Littered McMaster land

February 8, 2018
This article was published more than 2 years ago.
Est. Reading Time: 2 minutes

By: Nature at McMaster

In 1941, McMaster Chancellor Howard P. Whidden said that the Westdale property’s “beautiful surrounding and natural setting” was one of the most important reasons that McMaster University relocated from Toronto to Hamilton.

The vision for this move, as summarized in a quote published in the Hamilton Spectator in 1929, was that academic pursuits would be supported by Cootes Paradise.

It is this co-dependent relationship that intended that McMaster students would be able to enjoy cool ravines and marsh meadows in their backyard to meditate and muse.

At the time, Hamilton proved itself a generous host of higher learning in having McMaster be located where it is now.

I believe that both McMaster and Hamilton are still very much the “generous hosts of higher learning” that these early writers hoped for, however, it seems that higher learning did not traverse outside the classroom walls, despite the increasing amount of stewardship and conservation work pursued by these two parties.

The nature surrounding McMaster has become a dumping ground for student trash instead of academic contemplation.

For instance, in a September letter, the Royal Botanical Gardens expressed their alarm regarding the amount of litter accumulating on Chegwin Trail just behind Brandon Hall.

At the time of this discovery, RBG was monitoring and collecting data about at-risk species, and unfortunately filled a full clear bag of single-use recyclable drink bottles and half a bag of non-recyclable garbage, including broken glass and four reusable drink bottles from the trail.

Unfortunately, the more litter there is, the more people feel it is acceptable to add to the pile.

The nature surrounding McMaster has become a dumping ground for student trash instead of academic contemplation. 

At this rate, the RBG does not foresee themselves being able to keep up with the current garbage deposition rate before “McMaster’s less respectful students turn Chegwin Trail into a landfill”.

Ecological restoration work on this sensitive and world-renowned wetland is unattainable unless the McMaster community adopts a co-dependent attitude between our community and nature.

Unless this happens, it seems that the “Chegwin Trail landfill’’ will inevitably become a reality on this campus and students will no longer be able to enjoy this beautiful trail.

The solution I personally foresee i the theory of “placelessness”, a philosophy that re-imagines how people should view their relationship to the land that Dr.Coleman suggests in his book, Yardwork.
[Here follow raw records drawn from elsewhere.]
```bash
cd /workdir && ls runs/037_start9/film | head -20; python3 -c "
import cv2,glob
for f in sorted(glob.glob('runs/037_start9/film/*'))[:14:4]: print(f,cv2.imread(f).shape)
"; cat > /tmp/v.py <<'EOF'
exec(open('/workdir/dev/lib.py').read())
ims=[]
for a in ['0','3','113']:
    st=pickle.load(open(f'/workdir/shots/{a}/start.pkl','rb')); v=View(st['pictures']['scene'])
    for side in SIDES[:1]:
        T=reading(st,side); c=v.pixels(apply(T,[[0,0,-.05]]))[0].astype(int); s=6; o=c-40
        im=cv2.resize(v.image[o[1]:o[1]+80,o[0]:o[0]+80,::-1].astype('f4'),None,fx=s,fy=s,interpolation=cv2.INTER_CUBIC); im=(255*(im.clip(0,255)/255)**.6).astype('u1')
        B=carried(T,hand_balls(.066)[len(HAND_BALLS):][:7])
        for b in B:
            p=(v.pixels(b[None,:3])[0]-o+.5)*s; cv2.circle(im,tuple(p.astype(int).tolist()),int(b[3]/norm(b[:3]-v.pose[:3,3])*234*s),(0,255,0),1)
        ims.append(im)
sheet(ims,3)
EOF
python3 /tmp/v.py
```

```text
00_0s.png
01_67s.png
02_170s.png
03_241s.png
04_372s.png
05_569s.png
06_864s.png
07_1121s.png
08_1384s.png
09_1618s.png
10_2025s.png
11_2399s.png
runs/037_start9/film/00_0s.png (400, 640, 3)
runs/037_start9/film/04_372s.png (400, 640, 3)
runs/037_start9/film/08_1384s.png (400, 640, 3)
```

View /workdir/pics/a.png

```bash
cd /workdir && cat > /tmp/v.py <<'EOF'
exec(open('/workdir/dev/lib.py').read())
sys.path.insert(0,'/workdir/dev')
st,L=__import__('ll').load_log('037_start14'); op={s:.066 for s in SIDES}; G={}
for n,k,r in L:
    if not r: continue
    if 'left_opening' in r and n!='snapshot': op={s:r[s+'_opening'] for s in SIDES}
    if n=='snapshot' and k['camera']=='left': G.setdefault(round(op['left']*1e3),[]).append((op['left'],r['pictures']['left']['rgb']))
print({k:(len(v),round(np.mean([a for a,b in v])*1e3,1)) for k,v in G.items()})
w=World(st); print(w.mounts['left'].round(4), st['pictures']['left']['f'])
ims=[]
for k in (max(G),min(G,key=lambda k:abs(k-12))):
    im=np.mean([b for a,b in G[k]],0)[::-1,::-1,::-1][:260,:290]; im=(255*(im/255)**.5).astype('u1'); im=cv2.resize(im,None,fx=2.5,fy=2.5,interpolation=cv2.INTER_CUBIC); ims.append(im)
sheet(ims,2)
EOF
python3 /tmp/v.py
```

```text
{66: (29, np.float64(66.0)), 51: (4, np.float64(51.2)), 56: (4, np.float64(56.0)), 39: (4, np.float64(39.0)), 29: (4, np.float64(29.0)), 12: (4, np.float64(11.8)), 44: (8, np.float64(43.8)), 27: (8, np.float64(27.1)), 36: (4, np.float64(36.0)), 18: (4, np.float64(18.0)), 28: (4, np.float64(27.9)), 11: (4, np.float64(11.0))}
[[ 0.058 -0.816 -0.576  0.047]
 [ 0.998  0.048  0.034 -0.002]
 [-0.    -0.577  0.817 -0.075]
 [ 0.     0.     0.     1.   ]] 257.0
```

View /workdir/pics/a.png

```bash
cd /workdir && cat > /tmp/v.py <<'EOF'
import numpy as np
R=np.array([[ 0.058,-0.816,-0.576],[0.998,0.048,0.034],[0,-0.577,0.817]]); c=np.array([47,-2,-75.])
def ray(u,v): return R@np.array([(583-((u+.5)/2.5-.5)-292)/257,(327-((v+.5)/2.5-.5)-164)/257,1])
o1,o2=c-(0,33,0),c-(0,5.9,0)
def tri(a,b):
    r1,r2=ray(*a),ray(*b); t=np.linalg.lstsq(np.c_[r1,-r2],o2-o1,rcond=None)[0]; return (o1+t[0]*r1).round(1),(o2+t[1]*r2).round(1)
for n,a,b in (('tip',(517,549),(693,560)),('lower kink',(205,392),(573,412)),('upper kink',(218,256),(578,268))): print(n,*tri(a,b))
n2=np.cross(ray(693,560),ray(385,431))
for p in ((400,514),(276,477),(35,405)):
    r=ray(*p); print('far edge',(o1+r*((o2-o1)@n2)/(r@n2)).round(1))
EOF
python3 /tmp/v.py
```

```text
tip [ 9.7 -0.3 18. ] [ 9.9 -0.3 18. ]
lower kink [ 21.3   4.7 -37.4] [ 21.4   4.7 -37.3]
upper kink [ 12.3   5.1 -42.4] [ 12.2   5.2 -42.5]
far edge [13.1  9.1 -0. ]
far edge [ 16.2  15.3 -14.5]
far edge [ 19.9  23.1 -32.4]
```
As placelessness suggests, our relationship to nature depends upon good manners: courtesy, respect and gratitude.

As students, we belong to McMaster, Hamilton and Cootes Paradise, which is a large part of our community and our location.

By doing this we will better ourselves and the environment we interact with.

As our ancestors believed, learning and nature come hand in hand.

As an institution that prides itself for innovation and respecting our land, students at McMaster should learn to live up to McMaster’s reputation by showing greater effort in respecting their environment and appreciating the ground that McMaster was built on, because at this rate, McMaster’s beautiful backyard may not be there for our future generations.